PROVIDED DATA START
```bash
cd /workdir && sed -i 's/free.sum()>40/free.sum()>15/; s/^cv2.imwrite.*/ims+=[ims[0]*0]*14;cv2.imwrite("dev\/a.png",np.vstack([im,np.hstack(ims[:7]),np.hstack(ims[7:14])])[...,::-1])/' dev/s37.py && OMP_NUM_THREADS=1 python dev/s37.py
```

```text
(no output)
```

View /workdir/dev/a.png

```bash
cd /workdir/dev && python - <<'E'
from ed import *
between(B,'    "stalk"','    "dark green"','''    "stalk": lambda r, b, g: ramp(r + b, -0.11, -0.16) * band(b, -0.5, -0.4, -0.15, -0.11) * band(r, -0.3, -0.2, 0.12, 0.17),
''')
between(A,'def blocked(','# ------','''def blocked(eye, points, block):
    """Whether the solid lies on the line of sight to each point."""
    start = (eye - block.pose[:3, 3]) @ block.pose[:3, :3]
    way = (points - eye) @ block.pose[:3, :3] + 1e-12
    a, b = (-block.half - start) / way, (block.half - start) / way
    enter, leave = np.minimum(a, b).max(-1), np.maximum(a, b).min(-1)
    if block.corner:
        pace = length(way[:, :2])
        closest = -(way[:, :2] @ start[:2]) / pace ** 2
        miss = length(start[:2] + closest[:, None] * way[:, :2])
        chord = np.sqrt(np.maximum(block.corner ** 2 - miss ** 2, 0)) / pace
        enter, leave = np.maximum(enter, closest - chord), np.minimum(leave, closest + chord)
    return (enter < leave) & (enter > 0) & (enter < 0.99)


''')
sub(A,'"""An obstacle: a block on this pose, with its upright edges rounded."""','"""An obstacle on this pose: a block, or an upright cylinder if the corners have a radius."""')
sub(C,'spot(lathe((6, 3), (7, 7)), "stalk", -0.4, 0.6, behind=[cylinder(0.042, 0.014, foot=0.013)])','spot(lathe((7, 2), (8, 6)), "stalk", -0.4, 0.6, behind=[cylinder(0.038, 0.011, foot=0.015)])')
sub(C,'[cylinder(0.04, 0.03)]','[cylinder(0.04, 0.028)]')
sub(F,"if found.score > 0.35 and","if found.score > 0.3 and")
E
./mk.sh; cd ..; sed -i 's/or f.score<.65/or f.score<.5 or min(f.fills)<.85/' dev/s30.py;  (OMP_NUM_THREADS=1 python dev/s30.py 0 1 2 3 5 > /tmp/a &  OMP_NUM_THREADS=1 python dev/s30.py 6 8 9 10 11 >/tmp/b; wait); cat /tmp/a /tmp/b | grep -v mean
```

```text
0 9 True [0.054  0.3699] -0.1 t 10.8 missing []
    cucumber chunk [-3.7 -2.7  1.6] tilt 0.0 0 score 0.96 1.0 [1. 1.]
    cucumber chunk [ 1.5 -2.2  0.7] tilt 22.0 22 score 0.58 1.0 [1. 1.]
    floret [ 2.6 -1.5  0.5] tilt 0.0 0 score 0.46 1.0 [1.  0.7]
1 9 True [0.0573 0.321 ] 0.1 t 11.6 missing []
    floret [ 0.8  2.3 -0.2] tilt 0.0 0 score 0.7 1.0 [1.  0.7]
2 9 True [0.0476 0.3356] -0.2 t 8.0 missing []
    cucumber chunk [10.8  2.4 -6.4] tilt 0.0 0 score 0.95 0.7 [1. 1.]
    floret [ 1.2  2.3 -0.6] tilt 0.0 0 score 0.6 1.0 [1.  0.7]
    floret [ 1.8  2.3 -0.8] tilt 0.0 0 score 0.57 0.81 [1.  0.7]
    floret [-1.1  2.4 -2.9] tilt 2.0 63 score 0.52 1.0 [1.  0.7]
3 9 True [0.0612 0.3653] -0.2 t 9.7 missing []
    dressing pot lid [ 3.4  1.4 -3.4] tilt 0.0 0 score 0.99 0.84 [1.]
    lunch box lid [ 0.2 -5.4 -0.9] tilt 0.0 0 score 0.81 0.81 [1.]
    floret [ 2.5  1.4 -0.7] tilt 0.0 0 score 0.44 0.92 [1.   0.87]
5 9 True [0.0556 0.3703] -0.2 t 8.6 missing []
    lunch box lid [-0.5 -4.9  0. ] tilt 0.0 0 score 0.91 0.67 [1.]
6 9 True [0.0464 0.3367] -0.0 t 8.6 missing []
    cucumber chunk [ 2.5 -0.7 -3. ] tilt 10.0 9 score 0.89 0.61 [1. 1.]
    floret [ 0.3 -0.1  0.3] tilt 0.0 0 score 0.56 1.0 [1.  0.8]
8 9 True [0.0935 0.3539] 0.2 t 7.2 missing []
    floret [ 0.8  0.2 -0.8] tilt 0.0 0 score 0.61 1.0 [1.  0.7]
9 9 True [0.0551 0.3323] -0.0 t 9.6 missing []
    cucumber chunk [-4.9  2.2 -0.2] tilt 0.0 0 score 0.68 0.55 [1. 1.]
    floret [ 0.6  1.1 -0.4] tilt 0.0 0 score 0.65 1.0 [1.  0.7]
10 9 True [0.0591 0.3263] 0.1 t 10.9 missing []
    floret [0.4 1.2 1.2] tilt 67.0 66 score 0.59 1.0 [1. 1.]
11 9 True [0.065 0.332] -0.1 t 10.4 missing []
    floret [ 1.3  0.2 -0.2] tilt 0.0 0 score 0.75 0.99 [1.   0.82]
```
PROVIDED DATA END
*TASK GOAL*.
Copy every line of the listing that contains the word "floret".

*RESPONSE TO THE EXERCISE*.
    floret [ 2.6 -1.5  0.5] tilt 0.0 0 score 0.46 1.0 [1.  0.7]
    floret [ 0.8  2.3 -0.2] tilt 0.0 0 score 0.7 1.0 [1.  0.7]
    floret [ 1.2  2.3 -0.6] tilt 0.0 0 score 0.6 1.0 [1.  0.7]
    floret [ 1.8  2.3 -0.8] tilt 0.0 0 score 0.57 0.81 [1.  0.7]
    floret [-1.1  2.4 -2.9] tilt 2.0 63 score 0.52 1.0 [1.  0.7]
    floret [ 2.5  1.4 -0.7] tilt 0.0 0 score 0.44 0.92 [1.   0.87]
    floret [ 0.3 -0.1  0.3] tilt 0.0 0 score 0.56 1.0 [1.  0.8]
    floret [ 0.8  0.2 -0.8] tilt 0.0 0 score 0.61 1.0 [1.  0.7]
    floret [ 0.6  1.1 -0.4] tilt 0.0 0 score 0.65 1.0 [1.  0.7]
    floret [0.4 1.2 1.2] tilt 67.0 66 score 0.59 1.0 [1. 1.]
    floret [ 1.3  0.2 -0.2] tilt 0.0 0 score 0.75 0.99 [1.   0.82]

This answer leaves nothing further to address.